Do not give up. Throw yourself on God’s mercy and find grace to help in time of need. If you are on the list, maybe you are not sure what to do. Let me make suggestions.

  1. Get right with God.
  2. Cast everything on Him.
  3. Confess to your spouse.
  4. Confess to someone else.
  5. If you are a pastor, confess to your church.

Ed Stetzer
Executive Director, LifeWay Research

 

“Ashley Madison, Adultery and the Church” via thomrainer.com

“We are already hearing stories of families torn apart, of children terrified about what is happening to their dad and of the tragedy of suicide. Church leaders cannot respond in their own power. God, however, can provide them all they need to respond in such a time of tragedy and hurt.”

Thom Rainer
President and CEO, LifeWay Christian Resources

 

“Scripture encourages us to keep our focus and minds upon that which makes us more like Christ.
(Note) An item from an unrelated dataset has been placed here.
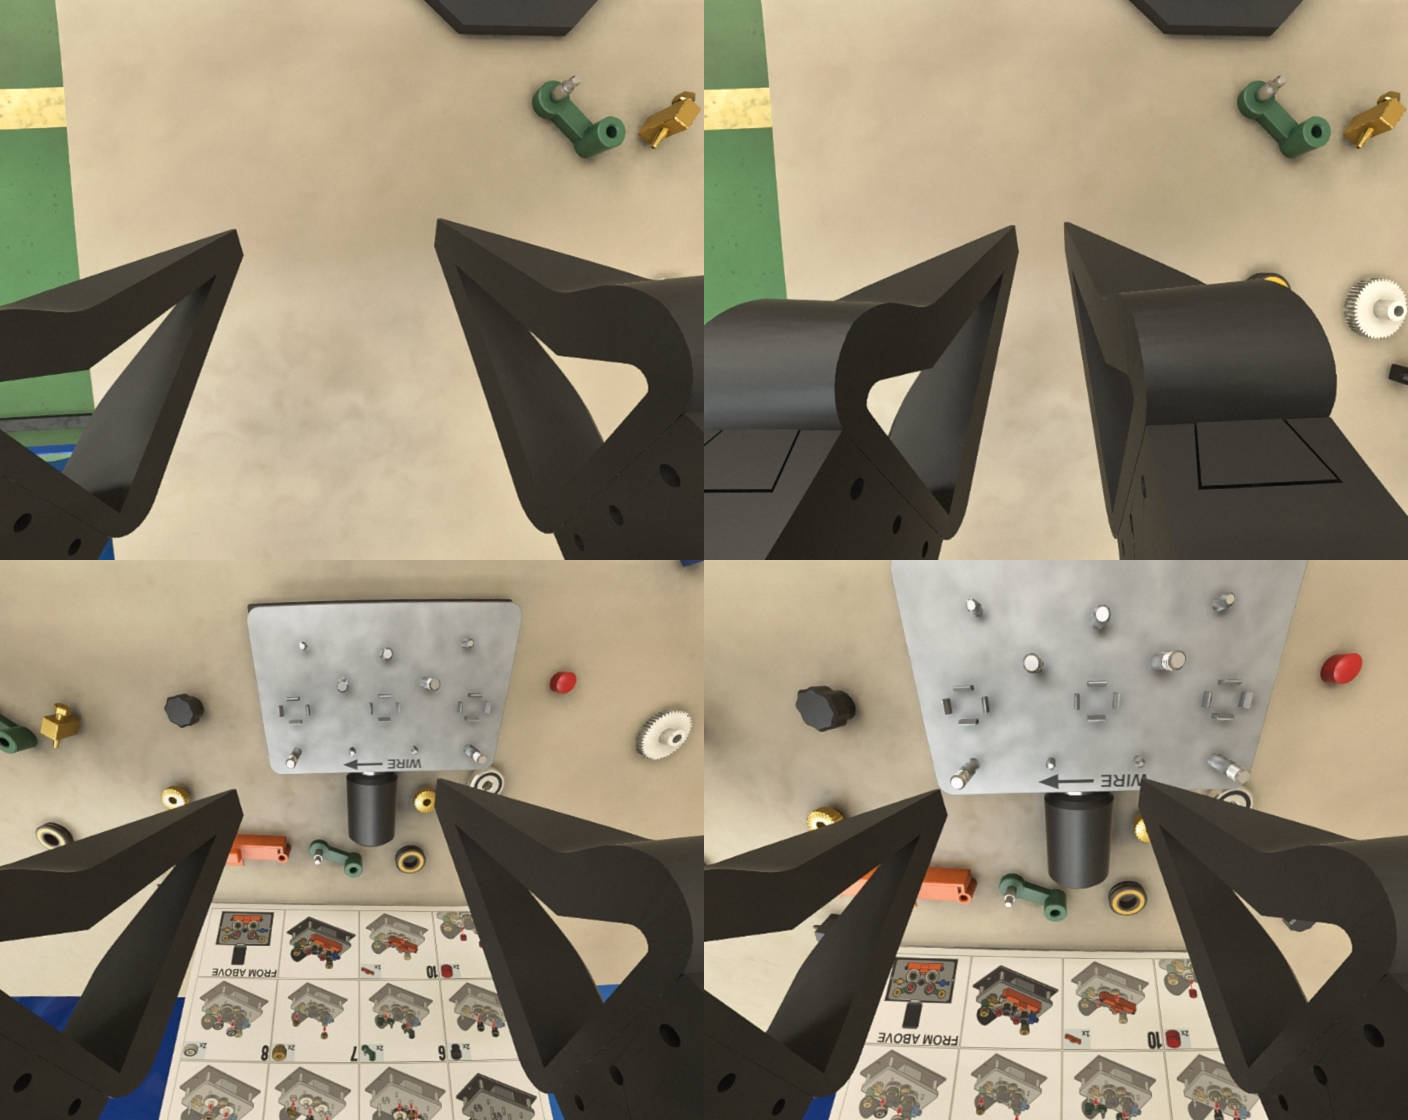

Oh, may every follower of Christ so live that we serve our Lord with a whole heart — a heart that is devoted totally in its focus upon Christ. This is the great antidote to the allures of the flesh.”

Frank S. Page
President, Southern Baptist Convention Executive Committee

 

“Ashley Madison is Just the Beginning” via russellmoore.com

“The brokenness of sexuality all around us demonstrates something far deeper than a crisis of culture. The brokenness of sexuality around us demonstrates a crisis of worship. We will not get out of this with better Internet filters or more accountability groups. We must recognize that technology will continue to offer fallen humanity what it thinks it wants — the illusion that we can transgress God and not surely die. Our only hope starts with the kind of vision which sees that, no matter the technology, we are never anonymous to God.”